On the Robin spectrum for the hemisphere

TL;DR

This paper investigates the spectral properties of the Laplacian with Robin boundary conditions on the hemisphere, revealing clustering behavior, bounds on eigenvalue gaps, and the distribution of eigenvalue spacings.

Contribution

It provides new bounds on eigenvalue gaps, characterizes multiplicities, and establishes the limiting spacing distribution for Robin eigenvalues on the hemisphere.

Findings

Eigenvalues cluster around the Neumann spectrum.

Eigenvalue gaps are unbounded with positive Robin parameter.

The spacing distribution converges to a delta function at zero.

Abstract

We study the spectrum of the Laplacian on the hemisphere with Robin boundary conditions.
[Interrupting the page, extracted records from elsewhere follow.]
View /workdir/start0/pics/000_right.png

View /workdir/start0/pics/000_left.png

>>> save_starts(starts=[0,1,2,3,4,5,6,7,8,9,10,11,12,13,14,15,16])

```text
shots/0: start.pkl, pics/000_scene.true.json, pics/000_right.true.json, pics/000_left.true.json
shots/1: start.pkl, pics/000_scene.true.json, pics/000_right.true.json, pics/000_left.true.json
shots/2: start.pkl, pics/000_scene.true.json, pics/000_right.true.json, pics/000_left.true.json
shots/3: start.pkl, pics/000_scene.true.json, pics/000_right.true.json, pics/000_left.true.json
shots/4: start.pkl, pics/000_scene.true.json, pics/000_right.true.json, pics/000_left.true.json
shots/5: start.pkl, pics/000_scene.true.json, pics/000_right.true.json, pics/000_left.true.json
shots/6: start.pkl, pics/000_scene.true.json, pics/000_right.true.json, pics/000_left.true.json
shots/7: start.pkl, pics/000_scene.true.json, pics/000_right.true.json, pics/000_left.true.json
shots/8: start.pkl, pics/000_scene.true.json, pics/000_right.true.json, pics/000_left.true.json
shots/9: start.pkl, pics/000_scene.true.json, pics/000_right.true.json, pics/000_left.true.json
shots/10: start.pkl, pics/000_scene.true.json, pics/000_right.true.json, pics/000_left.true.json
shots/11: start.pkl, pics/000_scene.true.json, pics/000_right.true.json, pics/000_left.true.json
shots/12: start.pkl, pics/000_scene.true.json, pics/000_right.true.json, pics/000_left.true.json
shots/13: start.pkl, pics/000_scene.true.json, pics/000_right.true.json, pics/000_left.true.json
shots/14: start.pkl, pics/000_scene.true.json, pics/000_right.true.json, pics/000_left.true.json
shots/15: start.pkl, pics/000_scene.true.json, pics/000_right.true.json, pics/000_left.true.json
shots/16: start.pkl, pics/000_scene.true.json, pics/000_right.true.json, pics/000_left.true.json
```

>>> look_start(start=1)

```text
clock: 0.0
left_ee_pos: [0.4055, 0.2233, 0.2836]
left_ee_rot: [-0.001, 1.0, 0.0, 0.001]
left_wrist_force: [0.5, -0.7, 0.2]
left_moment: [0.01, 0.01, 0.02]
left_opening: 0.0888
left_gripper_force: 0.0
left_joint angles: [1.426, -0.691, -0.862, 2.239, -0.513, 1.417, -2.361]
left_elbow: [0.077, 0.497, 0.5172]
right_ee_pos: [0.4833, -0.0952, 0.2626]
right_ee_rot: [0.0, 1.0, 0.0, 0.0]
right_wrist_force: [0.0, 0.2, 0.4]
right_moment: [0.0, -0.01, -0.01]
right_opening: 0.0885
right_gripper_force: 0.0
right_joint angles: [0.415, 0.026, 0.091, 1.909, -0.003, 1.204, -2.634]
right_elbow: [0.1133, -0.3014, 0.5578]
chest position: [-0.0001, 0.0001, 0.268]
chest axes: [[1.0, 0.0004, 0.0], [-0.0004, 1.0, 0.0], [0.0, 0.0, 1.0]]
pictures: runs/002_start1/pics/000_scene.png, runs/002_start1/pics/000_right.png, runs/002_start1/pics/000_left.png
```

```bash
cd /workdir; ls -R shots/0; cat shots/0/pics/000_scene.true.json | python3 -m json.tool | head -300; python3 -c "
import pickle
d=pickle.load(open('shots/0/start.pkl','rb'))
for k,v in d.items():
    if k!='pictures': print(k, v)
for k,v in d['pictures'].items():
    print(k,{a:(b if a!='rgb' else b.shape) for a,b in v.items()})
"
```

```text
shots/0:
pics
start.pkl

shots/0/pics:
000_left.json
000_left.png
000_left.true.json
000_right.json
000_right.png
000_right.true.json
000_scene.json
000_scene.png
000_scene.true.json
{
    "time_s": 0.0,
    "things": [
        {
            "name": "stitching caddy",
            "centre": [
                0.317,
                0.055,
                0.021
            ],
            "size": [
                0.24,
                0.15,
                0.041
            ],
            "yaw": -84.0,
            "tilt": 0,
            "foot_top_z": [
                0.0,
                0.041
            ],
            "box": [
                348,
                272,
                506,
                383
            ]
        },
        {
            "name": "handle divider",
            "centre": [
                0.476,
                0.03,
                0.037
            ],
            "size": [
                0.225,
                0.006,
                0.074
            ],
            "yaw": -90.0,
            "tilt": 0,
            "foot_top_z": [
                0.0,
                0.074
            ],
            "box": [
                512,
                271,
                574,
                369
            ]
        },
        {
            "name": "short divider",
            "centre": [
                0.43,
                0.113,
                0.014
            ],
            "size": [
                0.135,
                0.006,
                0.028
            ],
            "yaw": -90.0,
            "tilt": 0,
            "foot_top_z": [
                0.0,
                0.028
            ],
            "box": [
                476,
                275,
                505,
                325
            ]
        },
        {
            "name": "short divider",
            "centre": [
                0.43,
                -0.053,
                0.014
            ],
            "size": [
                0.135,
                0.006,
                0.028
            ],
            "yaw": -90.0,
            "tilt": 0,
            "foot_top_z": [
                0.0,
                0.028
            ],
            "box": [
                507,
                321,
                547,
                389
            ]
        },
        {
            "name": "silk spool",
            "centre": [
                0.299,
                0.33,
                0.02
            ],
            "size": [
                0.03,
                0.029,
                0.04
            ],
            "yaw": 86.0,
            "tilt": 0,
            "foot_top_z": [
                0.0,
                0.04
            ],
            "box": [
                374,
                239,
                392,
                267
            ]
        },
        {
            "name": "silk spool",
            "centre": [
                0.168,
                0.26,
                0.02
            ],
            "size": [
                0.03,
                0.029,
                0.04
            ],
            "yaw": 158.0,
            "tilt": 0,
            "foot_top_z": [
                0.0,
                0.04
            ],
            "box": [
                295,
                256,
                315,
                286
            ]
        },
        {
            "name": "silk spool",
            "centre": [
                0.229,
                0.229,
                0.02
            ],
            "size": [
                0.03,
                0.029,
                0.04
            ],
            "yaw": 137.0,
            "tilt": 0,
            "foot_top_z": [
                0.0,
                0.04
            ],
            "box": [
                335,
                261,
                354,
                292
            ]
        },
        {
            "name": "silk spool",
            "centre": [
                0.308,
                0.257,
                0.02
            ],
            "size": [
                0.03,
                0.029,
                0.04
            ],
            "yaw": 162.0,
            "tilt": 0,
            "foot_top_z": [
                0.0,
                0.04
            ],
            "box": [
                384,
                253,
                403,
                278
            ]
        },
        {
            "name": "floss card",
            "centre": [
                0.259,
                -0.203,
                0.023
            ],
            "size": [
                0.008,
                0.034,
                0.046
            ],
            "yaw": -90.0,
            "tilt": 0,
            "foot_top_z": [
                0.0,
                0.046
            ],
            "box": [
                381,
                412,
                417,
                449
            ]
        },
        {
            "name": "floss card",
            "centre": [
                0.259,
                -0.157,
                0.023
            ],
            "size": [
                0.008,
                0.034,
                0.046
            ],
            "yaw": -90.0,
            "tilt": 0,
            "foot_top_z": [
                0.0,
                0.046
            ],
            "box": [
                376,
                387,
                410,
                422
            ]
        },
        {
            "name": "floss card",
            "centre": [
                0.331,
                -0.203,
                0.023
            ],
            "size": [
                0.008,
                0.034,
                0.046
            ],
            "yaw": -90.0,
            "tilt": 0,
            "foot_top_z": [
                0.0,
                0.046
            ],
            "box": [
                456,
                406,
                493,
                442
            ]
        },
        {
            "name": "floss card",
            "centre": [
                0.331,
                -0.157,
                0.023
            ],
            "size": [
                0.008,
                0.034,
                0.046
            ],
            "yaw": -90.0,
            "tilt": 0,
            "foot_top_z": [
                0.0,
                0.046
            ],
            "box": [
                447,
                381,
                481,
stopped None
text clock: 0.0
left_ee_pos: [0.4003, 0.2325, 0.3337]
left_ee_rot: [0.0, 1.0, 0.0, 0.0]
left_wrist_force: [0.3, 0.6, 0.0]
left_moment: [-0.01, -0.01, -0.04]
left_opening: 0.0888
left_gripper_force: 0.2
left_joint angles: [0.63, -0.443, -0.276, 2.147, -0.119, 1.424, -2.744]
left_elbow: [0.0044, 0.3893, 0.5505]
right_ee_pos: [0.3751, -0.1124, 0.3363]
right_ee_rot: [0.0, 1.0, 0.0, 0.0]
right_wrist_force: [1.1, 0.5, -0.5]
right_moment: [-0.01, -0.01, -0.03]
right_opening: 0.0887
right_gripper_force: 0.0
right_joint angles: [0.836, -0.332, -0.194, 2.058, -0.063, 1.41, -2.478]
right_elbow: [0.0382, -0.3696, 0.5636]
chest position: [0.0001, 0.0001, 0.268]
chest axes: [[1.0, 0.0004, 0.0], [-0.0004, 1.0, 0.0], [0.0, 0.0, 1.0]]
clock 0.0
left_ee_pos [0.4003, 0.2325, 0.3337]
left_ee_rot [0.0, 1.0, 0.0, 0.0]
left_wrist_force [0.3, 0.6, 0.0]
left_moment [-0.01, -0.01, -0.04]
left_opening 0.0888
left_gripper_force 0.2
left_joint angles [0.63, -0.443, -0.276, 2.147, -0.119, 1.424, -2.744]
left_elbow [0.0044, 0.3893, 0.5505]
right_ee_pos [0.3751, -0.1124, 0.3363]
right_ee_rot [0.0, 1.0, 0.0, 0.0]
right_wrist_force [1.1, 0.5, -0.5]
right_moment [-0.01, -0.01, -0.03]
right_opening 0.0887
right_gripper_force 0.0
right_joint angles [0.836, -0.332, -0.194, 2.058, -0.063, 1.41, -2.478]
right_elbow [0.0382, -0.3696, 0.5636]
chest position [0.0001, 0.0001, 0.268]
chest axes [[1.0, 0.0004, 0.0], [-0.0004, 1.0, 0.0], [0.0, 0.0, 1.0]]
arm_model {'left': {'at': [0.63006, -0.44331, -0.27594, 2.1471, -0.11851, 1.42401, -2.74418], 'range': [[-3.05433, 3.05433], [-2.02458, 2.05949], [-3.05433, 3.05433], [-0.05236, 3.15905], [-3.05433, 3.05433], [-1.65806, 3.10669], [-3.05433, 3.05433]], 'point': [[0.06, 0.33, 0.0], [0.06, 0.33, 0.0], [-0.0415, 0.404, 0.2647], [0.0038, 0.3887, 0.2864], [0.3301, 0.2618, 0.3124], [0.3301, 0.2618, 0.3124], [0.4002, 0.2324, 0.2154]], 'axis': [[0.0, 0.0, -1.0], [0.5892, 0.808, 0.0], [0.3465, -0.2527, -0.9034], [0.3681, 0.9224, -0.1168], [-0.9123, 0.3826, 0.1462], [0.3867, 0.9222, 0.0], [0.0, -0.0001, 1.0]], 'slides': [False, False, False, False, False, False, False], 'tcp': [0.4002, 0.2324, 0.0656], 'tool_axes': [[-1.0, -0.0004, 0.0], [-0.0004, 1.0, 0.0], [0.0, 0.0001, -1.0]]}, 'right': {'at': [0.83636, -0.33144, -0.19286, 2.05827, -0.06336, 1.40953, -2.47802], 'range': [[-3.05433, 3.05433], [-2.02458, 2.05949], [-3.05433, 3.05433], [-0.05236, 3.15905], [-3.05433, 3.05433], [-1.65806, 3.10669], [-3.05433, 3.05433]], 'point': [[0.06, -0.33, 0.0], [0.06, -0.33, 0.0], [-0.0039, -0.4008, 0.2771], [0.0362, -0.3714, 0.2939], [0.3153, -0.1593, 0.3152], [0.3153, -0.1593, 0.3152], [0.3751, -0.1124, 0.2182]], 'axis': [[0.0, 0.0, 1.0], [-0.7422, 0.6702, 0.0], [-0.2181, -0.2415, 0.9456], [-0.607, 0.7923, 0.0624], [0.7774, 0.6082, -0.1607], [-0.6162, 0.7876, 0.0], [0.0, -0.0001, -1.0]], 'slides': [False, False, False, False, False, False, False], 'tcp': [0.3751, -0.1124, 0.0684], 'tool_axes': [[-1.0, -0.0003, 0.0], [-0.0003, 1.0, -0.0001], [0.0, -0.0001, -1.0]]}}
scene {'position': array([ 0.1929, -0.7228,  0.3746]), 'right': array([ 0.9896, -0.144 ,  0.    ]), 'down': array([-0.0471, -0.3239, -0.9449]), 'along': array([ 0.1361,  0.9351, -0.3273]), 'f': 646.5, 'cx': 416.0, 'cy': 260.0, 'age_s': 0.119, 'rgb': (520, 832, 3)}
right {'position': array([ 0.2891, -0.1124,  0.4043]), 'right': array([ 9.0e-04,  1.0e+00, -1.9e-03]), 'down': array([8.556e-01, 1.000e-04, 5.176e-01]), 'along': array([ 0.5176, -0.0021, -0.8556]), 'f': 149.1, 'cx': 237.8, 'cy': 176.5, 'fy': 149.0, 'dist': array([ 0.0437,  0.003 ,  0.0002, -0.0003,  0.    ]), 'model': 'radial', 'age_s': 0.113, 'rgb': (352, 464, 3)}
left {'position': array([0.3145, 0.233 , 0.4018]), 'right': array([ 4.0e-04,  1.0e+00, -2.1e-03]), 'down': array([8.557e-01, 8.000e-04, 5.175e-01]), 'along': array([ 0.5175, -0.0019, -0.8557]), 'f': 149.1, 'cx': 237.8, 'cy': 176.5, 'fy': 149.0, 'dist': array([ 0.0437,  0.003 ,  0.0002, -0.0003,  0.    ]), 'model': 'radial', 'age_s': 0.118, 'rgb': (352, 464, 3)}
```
It is found that the eigenvalues fall into small clusters around the Neumann spectrum, and satisfy a Szeg\H{o} type limit theorem. Sharp upper and lower bounds for the gaps between the Robin and Neumann eigenvalues are derived, showing in particular that these are unbounded. Further, it is shown that except for a systematic double multiplicity, there are no multiplicities in the spectrum as soon as the Robin parameter is positive, unlike the Neumann case which is highly degenerate. Finally, the limiting spacing distribution of the desymmetrized spectrum is proved to be the delta function at the origin.